20 - Lorenzo

5 2 0
                                    

Saltei para o terraço e olhei em volta, com a sensação de que estava a ser observado. Mas não ouvi nem vi nada de suspeito e convenci-me de que eram só os nervos a falar mais alto. Eram tantas as coisas más que tinham acontecido nas últimas semanas que quase me sentia paranóico, sempre com medo que algo acontecesse.
Bati duas vezes na porta envidraçada e ouvia-a andar pelo quarto até chegar à porta, abrindo-a. Entrei e, quando ela fechou a porta, fomos sentar-nos na cama dela. Era incrível a vista maravilhosa que se tinha dali para a floresta.

- Consegui entrar no esconderijo dos meus avós – disse ela com um sorriso.

- A sério? E como é que é?

- É incrível – o sorriso dela desvaneceu um pouco – Mas um pouco assustador... todas aquelas armas...

Pousei a minha mão na dela. Armas. Subitamente aquela casa deixou de ser tão confortável como costumava ser.

- Estás a pensar aprender a usar as armas? – perguntei.

A resposta dela foi imediata, como se já tivesse decidido isso há muito – Claro, claro que sim.

Inconscientemente larguei a mão dela. Não tive coragem para a encarar por isso mantive o meu olhar fixo nas árvores cujos ramos balançavam ao sabor do vento.

- O que é que se passa? – perguntou.

- Nada... - respondi, engolindo em seco – Só não me agrada a ideia de teres um monte de armas em casa e de quereres aprender a usá-las.

Senti o olhar dela queimar-me a pele.

- Qual é o mal em eu querer treinar? É para o meu bem, nunca se sabe o que pode acontecer!

- Estás a insinuar que eu te posso fazer mal? – a pergunta saiu-me de repente, sem pensar.

- Não... claro que não – respondeu ela com o olhar brilhante – Mas tu e a tua família não são os únicos vampiros no mundo, e disseste que há lobisomens... e a caçadora que anda por aí...

- Tu não tens de te meter nisto – disse-lhe, ouvindo o coração dela acelerar – Estas guerras não são tuas. Nada te vai acontecer se tiveres cuidado, se não fores sozinha para a floresta... De resto eu posso proteger-te, não tens de andar armada!

- Mas eu não preciso que tu me protejas, tu não podes estar comigo vinte e quatro horas por dia! E estas guerras também são minhas. Isto não é nenhuma fantasia minha, é uma herança de família, os meus pais e os meus irmãos também foram treinados, eu não posso depender só de ti!

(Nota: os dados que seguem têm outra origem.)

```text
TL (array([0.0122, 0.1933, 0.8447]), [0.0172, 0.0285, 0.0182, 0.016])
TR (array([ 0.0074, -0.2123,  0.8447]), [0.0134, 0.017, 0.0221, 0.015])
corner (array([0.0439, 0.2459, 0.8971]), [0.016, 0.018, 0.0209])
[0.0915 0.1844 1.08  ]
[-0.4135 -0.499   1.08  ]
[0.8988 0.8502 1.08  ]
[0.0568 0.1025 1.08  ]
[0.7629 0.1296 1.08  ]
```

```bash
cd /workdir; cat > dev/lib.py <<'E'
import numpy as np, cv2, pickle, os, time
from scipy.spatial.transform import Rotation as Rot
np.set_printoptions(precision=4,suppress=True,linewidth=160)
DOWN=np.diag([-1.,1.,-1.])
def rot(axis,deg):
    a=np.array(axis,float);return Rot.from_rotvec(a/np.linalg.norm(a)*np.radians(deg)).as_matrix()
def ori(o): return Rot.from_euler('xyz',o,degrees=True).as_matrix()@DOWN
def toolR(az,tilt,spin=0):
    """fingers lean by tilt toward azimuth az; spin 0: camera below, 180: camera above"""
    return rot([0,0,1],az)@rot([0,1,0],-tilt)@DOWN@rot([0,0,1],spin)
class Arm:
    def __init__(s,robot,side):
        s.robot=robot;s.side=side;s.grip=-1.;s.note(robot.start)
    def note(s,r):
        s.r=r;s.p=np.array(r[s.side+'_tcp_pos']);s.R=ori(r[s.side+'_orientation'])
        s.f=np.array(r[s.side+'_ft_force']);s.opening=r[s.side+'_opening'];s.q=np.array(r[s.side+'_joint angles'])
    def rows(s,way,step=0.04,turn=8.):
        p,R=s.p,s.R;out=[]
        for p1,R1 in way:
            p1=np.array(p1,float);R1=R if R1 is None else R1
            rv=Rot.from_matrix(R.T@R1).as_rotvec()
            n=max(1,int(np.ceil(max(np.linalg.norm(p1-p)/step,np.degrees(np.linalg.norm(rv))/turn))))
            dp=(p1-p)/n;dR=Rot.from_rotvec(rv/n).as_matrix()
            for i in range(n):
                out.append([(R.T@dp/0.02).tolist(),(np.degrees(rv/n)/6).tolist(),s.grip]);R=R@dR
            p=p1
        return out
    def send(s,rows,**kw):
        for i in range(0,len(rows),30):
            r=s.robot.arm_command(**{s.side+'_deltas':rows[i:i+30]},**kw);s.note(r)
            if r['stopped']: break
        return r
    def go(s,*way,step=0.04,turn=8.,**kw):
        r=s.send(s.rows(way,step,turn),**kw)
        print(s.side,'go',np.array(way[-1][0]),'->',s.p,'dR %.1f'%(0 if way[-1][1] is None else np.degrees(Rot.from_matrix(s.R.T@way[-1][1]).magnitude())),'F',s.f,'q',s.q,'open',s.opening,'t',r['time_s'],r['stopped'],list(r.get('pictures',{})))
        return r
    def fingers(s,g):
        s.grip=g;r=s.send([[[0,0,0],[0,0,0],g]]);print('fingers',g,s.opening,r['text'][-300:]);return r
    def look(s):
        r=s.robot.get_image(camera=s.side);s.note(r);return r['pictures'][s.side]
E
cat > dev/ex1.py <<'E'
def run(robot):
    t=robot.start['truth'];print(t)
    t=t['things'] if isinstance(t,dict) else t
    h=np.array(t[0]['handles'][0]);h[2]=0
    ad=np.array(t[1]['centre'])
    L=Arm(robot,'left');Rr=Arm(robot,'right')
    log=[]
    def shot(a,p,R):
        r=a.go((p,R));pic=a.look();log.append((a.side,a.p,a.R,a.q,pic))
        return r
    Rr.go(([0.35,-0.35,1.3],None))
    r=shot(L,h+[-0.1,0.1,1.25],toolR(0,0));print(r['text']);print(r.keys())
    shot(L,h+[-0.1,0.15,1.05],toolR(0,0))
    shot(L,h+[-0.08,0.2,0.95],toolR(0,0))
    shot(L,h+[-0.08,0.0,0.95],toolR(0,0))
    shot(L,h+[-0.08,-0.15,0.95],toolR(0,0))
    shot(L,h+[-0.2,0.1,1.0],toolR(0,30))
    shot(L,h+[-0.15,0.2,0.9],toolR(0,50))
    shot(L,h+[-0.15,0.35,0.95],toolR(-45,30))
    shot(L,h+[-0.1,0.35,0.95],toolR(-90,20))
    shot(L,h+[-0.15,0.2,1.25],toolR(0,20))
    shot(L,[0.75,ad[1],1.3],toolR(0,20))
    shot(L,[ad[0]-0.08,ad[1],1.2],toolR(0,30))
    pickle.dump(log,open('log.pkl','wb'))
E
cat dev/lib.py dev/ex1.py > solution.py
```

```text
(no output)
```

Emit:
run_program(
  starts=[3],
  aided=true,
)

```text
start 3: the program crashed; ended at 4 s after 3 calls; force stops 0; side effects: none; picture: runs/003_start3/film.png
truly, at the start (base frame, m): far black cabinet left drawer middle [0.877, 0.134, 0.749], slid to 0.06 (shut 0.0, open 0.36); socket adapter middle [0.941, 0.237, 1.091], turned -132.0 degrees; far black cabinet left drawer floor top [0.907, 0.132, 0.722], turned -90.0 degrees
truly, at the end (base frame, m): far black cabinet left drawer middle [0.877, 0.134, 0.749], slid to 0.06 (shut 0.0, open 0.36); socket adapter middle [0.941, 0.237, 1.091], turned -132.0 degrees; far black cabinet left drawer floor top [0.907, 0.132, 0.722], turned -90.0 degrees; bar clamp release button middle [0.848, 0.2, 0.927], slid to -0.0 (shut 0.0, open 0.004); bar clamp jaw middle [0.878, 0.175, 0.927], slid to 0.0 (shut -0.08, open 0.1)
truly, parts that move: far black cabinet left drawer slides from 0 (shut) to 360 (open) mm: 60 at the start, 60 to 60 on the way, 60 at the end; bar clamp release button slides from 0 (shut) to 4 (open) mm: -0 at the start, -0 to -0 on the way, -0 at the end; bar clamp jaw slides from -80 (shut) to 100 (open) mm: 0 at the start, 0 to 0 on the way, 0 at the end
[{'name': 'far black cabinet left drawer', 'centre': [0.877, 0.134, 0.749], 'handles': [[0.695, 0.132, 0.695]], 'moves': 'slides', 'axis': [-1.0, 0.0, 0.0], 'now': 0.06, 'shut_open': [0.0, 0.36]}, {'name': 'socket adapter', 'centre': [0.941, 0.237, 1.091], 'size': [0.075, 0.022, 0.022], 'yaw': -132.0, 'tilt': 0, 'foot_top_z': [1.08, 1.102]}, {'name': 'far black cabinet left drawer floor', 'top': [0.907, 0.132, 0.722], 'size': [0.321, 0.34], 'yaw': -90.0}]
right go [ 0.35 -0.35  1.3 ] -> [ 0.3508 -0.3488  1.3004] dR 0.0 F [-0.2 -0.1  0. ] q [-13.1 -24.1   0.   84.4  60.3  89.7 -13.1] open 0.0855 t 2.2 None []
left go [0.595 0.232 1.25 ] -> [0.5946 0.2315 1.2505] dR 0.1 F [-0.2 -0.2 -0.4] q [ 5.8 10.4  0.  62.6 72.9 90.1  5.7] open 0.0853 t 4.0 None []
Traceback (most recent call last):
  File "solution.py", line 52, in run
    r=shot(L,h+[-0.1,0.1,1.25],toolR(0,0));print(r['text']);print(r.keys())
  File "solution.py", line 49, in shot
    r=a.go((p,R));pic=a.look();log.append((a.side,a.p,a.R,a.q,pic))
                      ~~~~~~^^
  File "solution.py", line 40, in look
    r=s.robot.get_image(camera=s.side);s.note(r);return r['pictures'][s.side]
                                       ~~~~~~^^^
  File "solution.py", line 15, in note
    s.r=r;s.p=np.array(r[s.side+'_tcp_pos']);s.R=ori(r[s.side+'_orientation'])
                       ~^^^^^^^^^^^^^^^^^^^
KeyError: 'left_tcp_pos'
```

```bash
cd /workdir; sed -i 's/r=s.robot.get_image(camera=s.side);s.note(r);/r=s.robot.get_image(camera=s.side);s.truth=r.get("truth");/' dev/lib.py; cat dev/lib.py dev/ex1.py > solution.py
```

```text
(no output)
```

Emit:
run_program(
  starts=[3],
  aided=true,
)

Levantei-me, começando a sentir-me demasiado nervoso com aquela discussão. A última coisa que queria era ver a pessoa que eu mais amava no mundo armada. Com armas de prata. Que me podiam matar. Que podiam matar o irmão dela.
Acima de tudo, não a queria ver metida naquela confusão.

- Sim, é uma herança de família, mas não tens de a aceitar. Lá porque o teu avô era um caçador não quer dizer que também o sejas – baixei o tom de voz – Não quer dizer que tenhas de te meter nestes assuntos.

- Eu namoro com um vampiro. Acho que o meu envolvimento nestes assuntos é bem claro.

Suspirei – Desculpa... mas não consigo aceitar essa decisão.

Ao ouvir-me, o olhar dela mudou. Ficou frio, distante. Ela não precisou de dizer nada. Assenti e virei-lhe as costas, abrindo a porta do terraço e saindo para o frio da noite.